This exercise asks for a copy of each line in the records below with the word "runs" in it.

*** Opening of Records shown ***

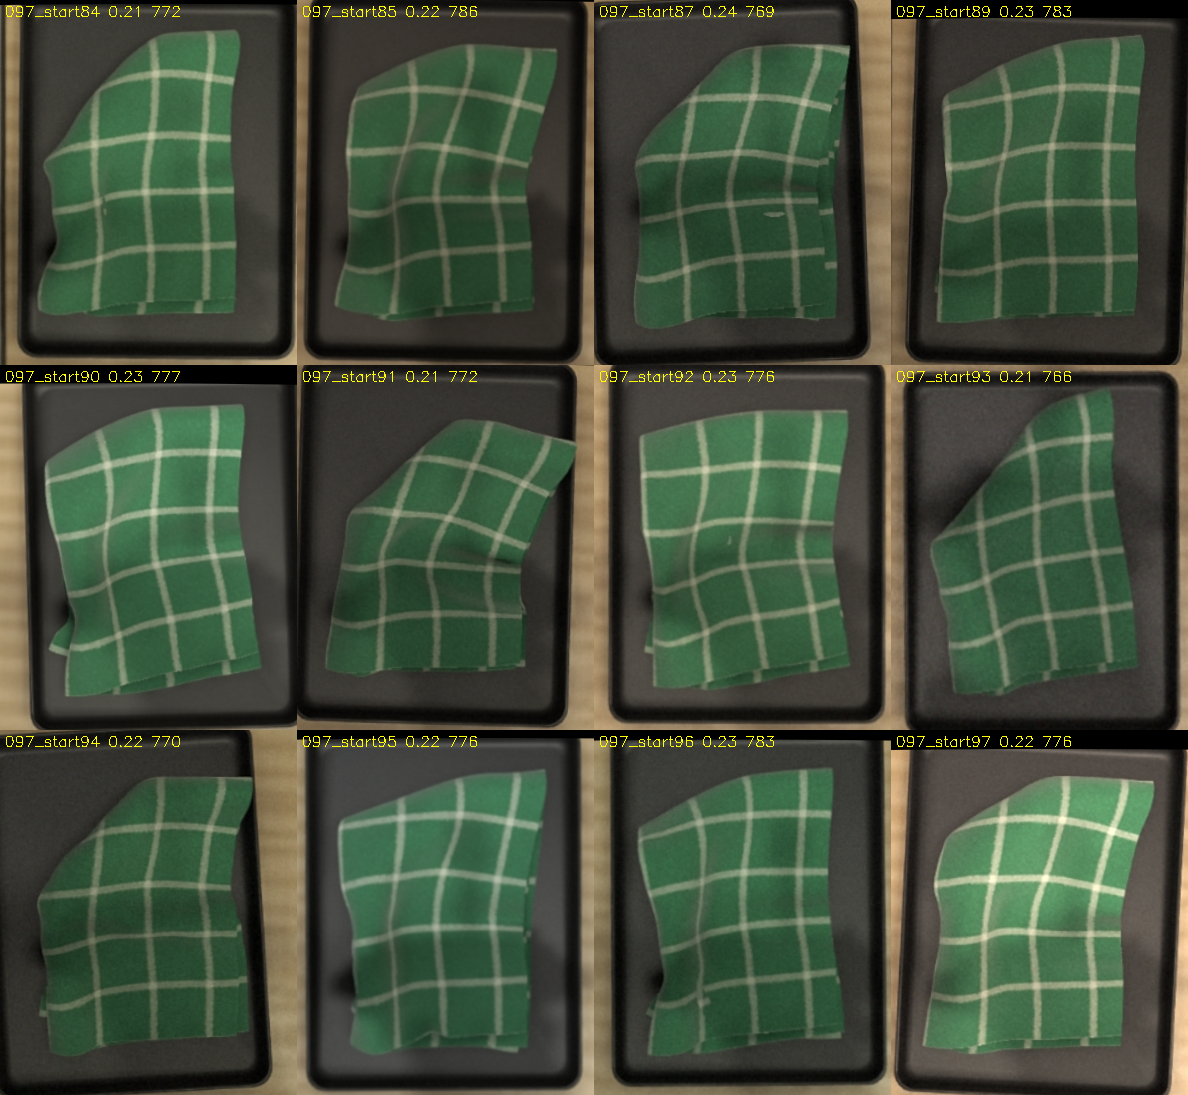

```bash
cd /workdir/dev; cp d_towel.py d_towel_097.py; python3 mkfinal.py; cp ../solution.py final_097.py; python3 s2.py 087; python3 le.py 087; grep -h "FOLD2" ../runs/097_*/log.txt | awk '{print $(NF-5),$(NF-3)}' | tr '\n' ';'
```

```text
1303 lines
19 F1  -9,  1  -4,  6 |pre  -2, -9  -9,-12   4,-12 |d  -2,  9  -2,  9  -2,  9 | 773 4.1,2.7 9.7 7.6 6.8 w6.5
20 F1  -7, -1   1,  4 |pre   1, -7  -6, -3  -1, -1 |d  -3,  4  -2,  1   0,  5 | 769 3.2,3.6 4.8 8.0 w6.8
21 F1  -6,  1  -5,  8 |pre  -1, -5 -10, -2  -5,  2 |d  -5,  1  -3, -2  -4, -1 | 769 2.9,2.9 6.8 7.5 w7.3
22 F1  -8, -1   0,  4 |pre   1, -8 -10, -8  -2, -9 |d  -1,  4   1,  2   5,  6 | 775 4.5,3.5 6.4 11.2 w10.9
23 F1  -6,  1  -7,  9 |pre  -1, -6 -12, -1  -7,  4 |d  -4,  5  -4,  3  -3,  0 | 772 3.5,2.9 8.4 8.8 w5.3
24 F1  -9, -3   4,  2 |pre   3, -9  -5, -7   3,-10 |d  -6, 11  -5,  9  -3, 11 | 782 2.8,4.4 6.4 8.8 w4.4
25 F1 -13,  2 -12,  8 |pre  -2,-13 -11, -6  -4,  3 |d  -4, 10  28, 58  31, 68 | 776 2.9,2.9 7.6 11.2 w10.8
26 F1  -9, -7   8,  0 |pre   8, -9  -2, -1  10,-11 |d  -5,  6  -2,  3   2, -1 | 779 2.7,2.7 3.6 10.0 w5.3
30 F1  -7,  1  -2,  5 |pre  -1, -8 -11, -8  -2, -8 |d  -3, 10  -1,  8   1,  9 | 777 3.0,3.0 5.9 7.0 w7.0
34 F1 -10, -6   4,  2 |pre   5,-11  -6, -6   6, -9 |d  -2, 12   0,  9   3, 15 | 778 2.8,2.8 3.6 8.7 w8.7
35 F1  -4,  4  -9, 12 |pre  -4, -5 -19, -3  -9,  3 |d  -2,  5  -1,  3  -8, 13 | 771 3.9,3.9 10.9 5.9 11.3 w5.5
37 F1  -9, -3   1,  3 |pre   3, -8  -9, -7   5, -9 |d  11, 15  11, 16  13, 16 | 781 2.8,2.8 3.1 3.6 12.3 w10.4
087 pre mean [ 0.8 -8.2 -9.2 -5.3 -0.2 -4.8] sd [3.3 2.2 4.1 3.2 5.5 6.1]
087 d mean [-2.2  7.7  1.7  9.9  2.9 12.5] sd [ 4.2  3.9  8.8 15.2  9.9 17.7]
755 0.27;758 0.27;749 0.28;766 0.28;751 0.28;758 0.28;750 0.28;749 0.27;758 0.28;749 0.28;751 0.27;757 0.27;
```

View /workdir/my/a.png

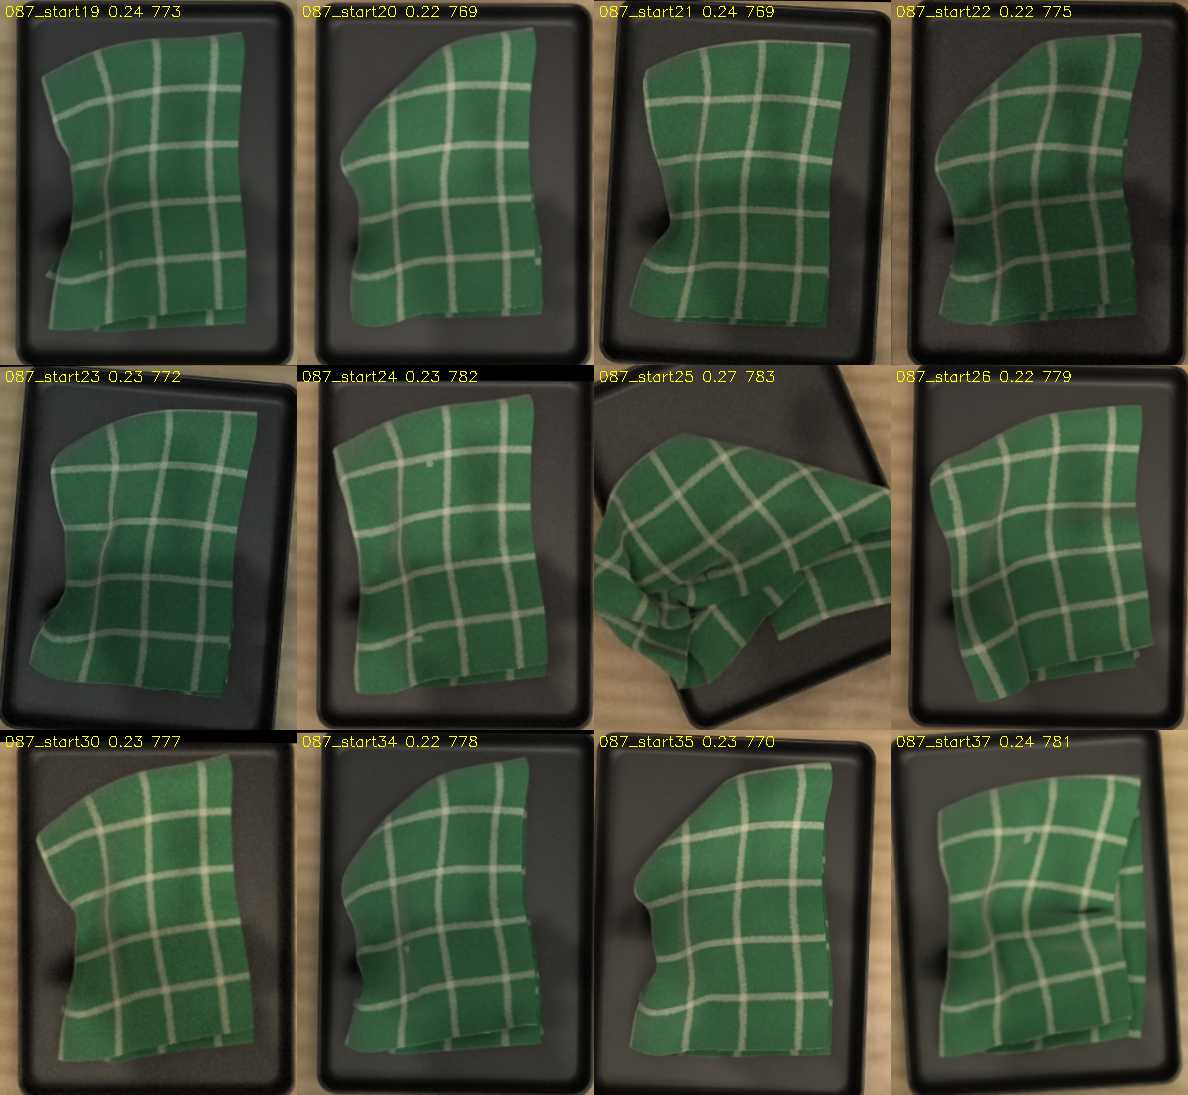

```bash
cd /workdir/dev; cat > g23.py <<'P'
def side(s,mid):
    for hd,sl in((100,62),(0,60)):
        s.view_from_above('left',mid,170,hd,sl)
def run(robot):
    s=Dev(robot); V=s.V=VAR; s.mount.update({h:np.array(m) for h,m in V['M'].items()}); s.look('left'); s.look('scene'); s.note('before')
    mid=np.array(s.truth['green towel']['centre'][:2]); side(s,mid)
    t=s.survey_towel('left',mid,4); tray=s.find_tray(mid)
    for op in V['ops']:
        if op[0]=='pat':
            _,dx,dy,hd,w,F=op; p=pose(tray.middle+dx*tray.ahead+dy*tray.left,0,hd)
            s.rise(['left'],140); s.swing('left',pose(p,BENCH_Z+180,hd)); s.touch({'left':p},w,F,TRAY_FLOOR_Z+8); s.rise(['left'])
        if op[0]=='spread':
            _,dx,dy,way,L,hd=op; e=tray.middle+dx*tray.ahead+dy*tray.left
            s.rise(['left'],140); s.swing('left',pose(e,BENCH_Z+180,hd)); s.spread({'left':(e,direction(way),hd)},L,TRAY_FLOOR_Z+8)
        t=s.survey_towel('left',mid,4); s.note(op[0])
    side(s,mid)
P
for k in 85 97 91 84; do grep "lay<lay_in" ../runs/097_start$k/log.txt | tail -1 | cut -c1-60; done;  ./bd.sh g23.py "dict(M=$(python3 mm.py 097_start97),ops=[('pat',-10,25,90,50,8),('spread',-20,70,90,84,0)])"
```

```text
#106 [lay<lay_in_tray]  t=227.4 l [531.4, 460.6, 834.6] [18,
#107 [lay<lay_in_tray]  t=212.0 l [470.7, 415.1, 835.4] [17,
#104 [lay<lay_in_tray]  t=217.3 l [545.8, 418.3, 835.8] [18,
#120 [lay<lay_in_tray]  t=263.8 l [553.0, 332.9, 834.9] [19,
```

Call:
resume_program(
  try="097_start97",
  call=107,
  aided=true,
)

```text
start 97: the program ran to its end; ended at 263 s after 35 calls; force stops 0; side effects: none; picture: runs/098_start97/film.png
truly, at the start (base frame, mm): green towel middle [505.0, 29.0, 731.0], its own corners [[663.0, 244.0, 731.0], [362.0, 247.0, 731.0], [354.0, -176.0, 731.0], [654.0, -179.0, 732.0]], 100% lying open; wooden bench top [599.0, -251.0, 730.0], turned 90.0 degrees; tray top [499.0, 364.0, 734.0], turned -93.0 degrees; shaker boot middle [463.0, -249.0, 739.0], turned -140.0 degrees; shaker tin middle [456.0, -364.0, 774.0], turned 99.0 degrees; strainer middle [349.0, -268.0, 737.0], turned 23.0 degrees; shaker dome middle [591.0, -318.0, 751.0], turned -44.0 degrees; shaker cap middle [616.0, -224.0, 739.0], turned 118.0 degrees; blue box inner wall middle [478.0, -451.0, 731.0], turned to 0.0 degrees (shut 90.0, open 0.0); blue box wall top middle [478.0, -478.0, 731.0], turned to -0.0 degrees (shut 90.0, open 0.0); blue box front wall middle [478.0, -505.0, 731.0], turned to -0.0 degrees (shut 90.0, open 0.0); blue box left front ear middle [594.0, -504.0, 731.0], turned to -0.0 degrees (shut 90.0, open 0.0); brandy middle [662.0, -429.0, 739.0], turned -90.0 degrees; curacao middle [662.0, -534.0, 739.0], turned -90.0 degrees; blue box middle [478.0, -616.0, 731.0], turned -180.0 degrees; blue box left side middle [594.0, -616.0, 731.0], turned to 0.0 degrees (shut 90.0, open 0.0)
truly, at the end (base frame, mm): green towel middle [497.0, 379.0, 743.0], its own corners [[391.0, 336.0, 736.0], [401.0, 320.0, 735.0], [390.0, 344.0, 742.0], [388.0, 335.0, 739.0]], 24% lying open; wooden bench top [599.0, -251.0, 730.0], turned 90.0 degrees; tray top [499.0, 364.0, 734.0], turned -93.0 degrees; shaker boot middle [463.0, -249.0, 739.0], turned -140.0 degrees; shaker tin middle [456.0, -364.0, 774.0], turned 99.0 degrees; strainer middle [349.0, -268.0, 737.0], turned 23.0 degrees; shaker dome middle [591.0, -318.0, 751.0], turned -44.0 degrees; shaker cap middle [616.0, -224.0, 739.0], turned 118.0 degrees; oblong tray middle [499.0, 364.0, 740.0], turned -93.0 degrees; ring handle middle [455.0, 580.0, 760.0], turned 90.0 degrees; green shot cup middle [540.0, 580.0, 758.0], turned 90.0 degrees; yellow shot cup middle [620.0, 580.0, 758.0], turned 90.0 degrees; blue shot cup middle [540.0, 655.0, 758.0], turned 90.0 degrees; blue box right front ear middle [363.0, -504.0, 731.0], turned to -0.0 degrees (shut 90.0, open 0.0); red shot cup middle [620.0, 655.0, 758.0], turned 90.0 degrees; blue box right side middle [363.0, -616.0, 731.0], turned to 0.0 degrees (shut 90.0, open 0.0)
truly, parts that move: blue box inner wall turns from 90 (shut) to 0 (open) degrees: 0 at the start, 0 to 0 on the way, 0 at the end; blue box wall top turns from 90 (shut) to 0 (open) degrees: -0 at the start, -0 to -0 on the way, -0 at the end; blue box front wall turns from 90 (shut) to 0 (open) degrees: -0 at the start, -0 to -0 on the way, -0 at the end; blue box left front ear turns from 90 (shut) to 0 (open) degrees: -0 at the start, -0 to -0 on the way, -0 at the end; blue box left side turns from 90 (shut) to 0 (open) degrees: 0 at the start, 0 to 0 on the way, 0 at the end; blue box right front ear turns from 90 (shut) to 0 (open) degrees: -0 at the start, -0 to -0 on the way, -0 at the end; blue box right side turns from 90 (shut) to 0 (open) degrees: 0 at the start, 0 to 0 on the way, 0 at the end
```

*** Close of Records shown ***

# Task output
cd /workdir/dev; cp d_towel.py d_towel_097.py; python3 mkfinal.py; cp ../solution.py final_097.py; python3 s2.py 087; python3 le.py 087; grep -h "FOLD2" ../runs/097_*/log.txt | awk '{print $(NF-5),$(NF-3)}' | tr '\n' ';'
for k in 85 97 91 84; do grep "lay<lay_in" ../runs/097_start$k/log.txt | tail -1 | cut -c1-60; done;  ./bd.sh g23.py "dict(M=$(python3 mm.py 097_start97),ops=[('pat',-10,25,90,50,8),('spread',-20,70,90,84,0)])"
start 97: the program ran to its end; ended at 263 s after 35 calls; force stops 0; side effects: none; picture: runs/098_start97/film.png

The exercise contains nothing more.